Hi,
Tom Lane wrote:
Gary Cowell <gary_cowell@yahoo.co.uk> writes:
-> Sort (cost=117865.77..119220.13 rows=541741
width=132) (actual time=63623.417..66127.641
rows=541741 loops=1)
This is clearly where the time is going.
sort_mem = 16384
Probably not enough for this problem. The estimated data size is
upwards of 60 meg (132 bytes * half a mil rows); allowing for per-row
overhead I suspect that you'd need sort_mem approaching 100 meg for
a fully-in-memory sort. (Also I'd take the width=132 with a *big*
grain of salt, unless you have reason to know that it's accurate.)

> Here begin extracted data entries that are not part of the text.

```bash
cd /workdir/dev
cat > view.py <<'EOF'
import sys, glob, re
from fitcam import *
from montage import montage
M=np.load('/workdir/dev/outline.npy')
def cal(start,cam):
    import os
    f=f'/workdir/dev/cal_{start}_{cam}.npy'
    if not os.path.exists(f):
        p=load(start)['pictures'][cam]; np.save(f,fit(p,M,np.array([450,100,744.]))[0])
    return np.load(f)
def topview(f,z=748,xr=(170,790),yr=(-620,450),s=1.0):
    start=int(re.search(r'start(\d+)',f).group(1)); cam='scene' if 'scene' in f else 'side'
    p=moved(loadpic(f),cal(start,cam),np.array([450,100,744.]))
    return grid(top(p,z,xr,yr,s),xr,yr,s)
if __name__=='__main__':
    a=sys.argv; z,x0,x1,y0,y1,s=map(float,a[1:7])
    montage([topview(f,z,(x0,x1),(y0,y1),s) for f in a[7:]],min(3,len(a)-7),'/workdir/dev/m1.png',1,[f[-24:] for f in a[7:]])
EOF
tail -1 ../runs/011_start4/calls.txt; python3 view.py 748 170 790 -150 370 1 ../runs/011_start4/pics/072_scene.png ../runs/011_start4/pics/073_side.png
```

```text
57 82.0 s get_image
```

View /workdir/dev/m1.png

The on-disk sorting algorithm that we use is designed to favor minimum
disk space consumption over speed. It has a fairly nonrandom access
pattern that can be pretty slow if your disks don't have good seek-time
specs.
I don't know whether Oracle's performance advantage is because they're
not swapping the sort to disk at all, or because they use a different
on-disk sort method with a more sequential access pattern.
[... thinks for awhile ...] It seems possible that they may use sort
code that knows it is performing a DISTINCT operation and discards
duplicates on sight. Given that there are only 534 distinct values,
the sort would easily stay in memory if that were happening.
It would be interesting to compare Oracle and PG times for a straight
sort of half a million rows, without the DISTINCT part; that would
give us a clue whether they simply have much better sort technology,
or whether they have a special optimization for sort+unique.
I was tested this situation and found that oracle is working also in this case much faster (in some cases x10 ) compared to pg.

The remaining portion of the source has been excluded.